Harvest Salad with Miso-Maple Roasted Butternut Squash Recipe

  • Prep time: 20 minutes
  • Cook time: 25 minutes
  • Yield: 4 servings

Yellow, white or any mellow variety of miso will work for this dish. I used chickpea miso because it's both mellow and soy-free.


For the squash:

  • 1 small butternut squash (about 2 pounds), peeled, seeded and cubed into 1/2 inch chunks
  • 2 tablespoons yellow or white miso
  • 1 tablespoon maple syrup
  • 3 tablespoons olive oil, divided
  • 1/4 teaspoon salt
  • 1/4 teaspoon pepper

For the dressing:

  • 1 1/2 tablespoons red wine vinegar
  • 1 teaspoon Dijon mustard
  • 1 tablespoon maple syrup
  • 1/4 cup extra-virgin olive oil
  • Salt and pepper to taste

For the salad:

  • 4 cups arugula
  • 1 cup cooked whole grains, like oat groats or wild rice
  • 1 crisp apple, cored and diced
  • 1/4 cup dried cranberries
  • 1/4 cup pepitas (green pumpkin seeds)
  • Arils of one pomegranate (about 1/2 cup)


1 Roast the squash: Preheat oven to 425F. Lightly brush two baking sheets with about 1 tablespoon of olive oil.

In a large bowl, whisk together miso, maple syrup, the rest of the oil, salt, and pepper.
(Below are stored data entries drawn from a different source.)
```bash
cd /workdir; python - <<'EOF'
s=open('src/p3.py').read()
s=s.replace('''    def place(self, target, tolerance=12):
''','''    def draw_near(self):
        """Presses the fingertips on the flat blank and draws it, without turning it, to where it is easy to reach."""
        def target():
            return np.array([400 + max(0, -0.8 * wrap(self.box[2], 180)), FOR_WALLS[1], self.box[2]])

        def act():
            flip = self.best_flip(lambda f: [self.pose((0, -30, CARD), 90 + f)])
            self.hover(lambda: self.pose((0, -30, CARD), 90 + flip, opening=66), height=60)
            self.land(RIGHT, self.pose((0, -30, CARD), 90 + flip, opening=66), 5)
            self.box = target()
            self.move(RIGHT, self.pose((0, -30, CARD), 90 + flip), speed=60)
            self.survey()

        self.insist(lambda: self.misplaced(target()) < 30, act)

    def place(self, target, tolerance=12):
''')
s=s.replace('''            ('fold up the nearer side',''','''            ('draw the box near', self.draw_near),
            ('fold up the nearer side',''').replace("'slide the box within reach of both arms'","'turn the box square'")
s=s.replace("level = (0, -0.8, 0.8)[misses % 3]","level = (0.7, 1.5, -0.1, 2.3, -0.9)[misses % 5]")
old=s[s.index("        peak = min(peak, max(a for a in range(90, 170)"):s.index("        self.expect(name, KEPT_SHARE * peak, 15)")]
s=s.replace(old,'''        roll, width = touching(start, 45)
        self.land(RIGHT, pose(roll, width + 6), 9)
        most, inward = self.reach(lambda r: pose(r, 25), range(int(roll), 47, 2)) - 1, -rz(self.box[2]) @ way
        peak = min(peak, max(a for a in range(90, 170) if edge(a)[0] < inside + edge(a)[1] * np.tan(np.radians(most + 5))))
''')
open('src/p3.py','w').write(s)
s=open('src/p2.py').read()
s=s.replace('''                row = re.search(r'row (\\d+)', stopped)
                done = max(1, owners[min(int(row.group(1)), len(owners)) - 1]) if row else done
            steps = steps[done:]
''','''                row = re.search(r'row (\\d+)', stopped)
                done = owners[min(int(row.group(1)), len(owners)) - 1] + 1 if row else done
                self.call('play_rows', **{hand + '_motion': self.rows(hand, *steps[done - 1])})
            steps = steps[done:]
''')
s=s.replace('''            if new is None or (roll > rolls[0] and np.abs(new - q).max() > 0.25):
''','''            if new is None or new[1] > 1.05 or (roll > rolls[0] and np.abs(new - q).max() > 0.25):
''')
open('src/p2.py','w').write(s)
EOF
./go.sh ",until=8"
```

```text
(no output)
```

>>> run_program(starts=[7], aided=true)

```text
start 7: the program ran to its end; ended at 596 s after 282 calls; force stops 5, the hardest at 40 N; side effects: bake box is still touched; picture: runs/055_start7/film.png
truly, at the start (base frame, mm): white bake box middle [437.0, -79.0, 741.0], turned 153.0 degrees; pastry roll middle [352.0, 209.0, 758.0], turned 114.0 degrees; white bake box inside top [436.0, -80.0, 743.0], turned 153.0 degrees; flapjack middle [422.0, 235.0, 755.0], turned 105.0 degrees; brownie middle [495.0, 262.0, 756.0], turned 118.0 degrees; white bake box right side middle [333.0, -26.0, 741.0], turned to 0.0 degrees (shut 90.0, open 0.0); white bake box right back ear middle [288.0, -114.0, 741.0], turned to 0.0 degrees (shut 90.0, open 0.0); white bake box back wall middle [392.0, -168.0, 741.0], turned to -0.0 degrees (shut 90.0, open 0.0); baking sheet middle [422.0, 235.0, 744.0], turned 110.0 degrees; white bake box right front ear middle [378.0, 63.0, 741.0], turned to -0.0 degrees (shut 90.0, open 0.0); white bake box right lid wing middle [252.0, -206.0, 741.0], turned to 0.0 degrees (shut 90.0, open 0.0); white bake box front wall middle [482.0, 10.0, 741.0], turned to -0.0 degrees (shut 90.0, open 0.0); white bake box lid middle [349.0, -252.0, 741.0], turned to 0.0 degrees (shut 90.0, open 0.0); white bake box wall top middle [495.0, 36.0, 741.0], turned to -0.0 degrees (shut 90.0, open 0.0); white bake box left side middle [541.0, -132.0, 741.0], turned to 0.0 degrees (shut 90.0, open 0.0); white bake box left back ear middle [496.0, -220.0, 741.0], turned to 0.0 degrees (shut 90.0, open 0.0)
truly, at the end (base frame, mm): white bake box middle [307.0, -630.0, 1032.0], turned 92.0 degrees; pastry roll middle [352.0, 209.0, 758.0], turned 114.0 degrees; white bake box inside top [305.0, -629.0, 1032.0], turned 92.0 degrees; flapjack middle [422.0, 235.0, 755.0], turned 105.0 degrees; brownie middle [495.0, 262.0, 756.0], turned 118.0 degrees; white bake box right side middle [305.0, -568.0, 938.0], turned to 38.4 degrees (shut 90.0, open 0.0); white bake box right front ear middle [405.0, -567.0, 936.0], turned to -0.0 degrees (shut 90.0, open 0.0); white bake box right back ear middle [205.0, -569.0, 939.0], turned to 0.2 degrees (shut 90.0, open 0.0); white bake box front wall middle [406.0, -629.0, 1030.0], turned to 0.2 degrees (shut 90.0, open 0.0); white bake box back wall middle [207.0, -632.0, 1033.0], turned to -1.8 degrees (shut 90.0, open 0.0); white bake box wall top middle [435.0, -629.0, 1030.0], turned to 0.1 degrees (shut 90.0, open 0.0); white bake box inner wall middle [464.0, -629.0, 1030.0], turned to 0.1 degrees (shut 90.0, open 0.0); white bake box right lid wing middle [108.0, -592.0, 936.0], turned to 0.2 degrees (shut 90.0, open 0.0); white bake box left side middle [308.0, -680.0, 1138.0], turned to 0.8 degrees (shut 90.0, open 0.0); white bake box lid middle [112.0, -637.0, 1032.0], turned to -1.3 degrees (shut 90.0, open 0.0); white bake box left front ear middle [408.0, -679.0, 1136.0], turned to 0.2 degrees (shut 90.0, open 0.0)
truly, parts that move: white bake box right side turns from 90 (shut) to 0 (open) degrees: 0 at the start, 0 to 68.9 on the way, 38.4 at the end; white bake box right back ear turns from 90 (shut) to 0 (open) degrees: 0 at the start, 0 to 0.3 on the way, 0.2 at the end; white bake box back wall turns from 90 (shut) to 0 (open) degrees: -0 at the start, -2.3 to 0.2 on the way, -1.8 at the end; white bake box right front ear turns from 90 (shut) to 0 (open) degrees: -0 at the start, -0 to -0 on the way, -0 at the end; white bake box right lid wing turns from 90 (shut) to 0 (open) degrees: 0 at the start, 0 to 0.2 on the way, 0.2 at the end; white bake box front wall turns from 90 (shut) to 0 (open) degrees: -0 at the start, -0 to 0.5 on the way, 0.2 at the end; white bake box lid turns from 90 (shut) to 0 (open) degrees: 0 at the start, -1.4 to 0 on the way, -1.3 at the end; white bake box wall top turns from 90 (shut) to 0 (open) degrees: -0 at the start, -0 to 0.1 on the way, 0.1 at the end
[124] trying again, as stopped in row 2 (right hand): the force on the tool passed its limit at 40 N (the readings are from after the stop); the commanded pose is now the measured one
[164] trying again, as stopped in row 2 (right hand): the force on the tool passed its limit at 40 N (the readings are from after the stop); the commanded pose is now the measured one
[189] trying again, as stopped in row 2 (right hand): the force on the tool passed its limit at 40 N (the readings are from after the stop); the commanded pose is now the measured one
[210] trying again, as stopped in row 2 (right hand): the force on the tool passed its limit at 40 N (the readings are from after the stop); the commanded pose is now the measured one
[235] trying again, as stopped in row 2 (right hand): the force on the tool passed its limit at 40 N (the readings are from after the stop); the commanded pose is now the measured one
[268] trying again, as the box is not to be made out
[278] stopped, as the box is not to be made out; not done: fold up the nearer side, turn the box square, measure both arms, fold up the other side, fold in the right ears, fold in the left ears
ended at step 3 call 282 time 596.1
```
Add butternut squash cubes, and toss to coat.

Spread squash out onto baking sheets with plenty of room between pieces. Bake for 25 minutes or until golden brown and crispy at the edges. For more caramelization, turn the squash at the 15-minute mark.

Harvest Salad with Roasted Butternut Squash Harvest Salad with Roasted Butternut Squash Harvest Salad with Roasted Butternut Squash Harvest Salad with Roasted Butternut Squash

2 Make the dressing: Mix together all ingredients in a small jar and shake well to emulsify.

Harvest Salad with Roasted Butternut Squash Harvest Salad with Roasted Butternut Squash

3 Assemble the salad: Toss the roasted squash (hot, warm, or cool), the dressing, and the remaining salad ingredients together in a large salad bowl. Serve immediately.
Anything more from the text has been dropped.